Real life is messy and I am not sure phrases such as work/life balance are helpful. The well-worn phrase implies that we can make 'simple' choices (usually resulting in a personal sacrifice) to achieve an equal weight distribution between work and home. This is nonsense and only serves to maintain a very particular status quo. With an increasing number of women entering the workforce and the painstakingly slow change of distribution of 'home-based' roles, it is no wonder so many find themselves in your position.
At first read, your situation may imply difficulty in juggling kids and your work, when in reality this is about the many roles you hold as mother, daughter, wife, employee and colleague. Not only do each of these come with competing expectations, but they also ignore your responsibility to yourself. There are also 'hidden' expectations from your children’s school, your husband’s employer and your extended family. While the expectations we create with each other are sometimes quite clear, they can become vague over time. This can happen in the workplace when initial contracts are interpreted differently by different managers or colleagues. However, we seldom have concrete contracts at home or with friends, yet these relationships can come with a slew of expectations. Conversations that make some of these expectations explicit are important if we want to achieve work-life harmony.

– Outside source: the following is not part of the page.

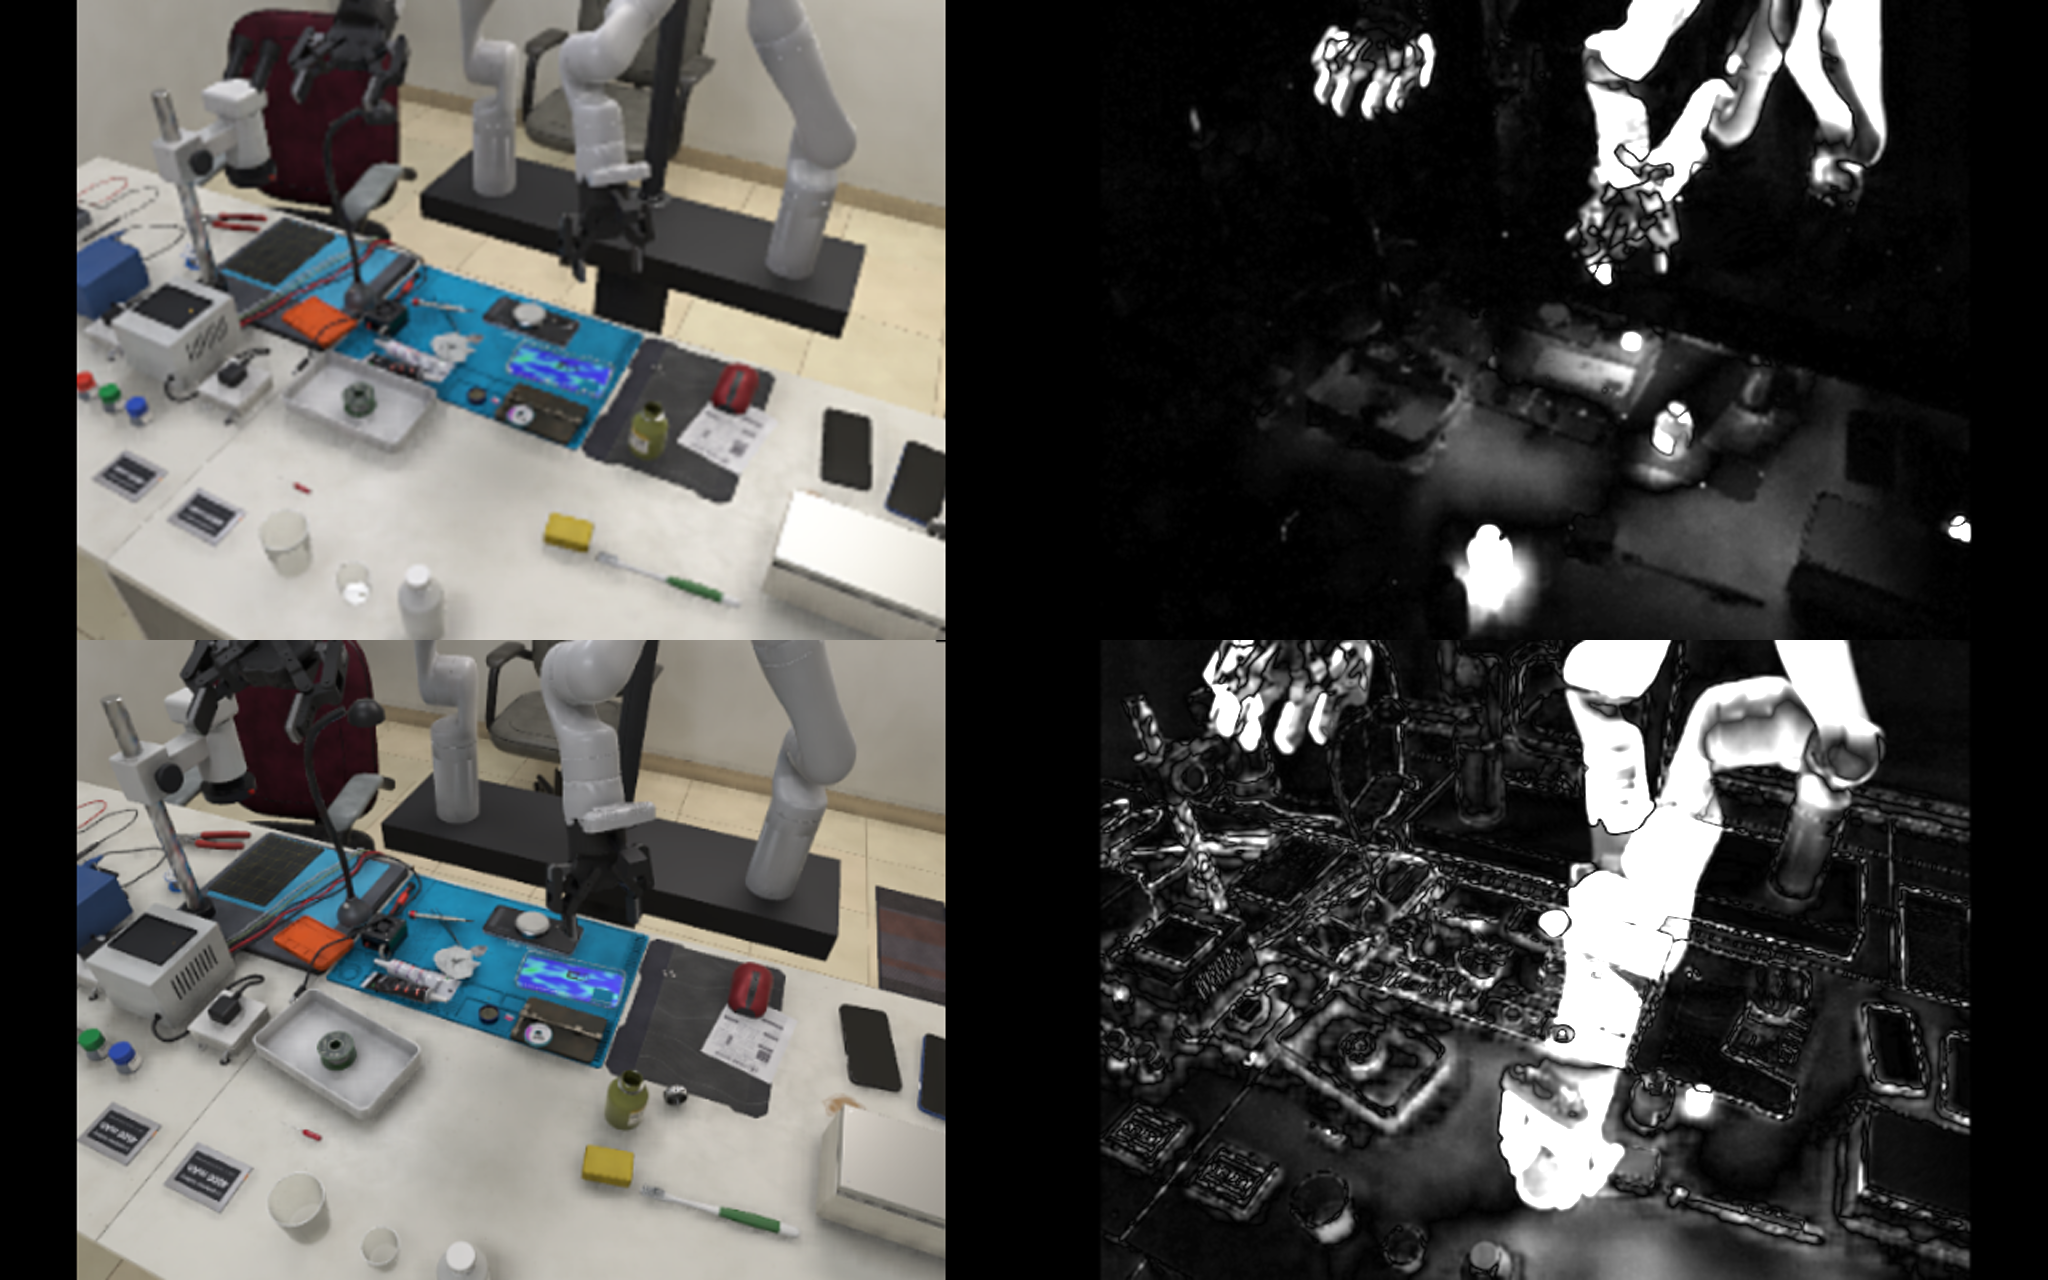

So instead of trying to be the one-person-band street performer, I suggest it is time to consider the orchestra and the role of conductor. There will be times when you will need parts of your orchestra to dominate while other parts play a support role and vice versa. Sometimes, parenting takes the lead and work takes a back seat. Other times, a spouse takes the lead and children play a support role. There may also be times when you will need to convey clear messaging or be still. It is up to you to ensure each key person knows what you need from them. Equally, it is important for you to know the potential contribution of each 'musician' and each section of your 'orchestra'.
Child psychotherapist Donald Winnicott introduced the phrase 'good enough mother' to describe the crucial sweet spot of being a parent to your children. This is a useful construct in all relationships. If you find yourself over-extending, you may be disabling the other person from stretching into their area of growth. For people to develop, we must allow for a tolerable stress level.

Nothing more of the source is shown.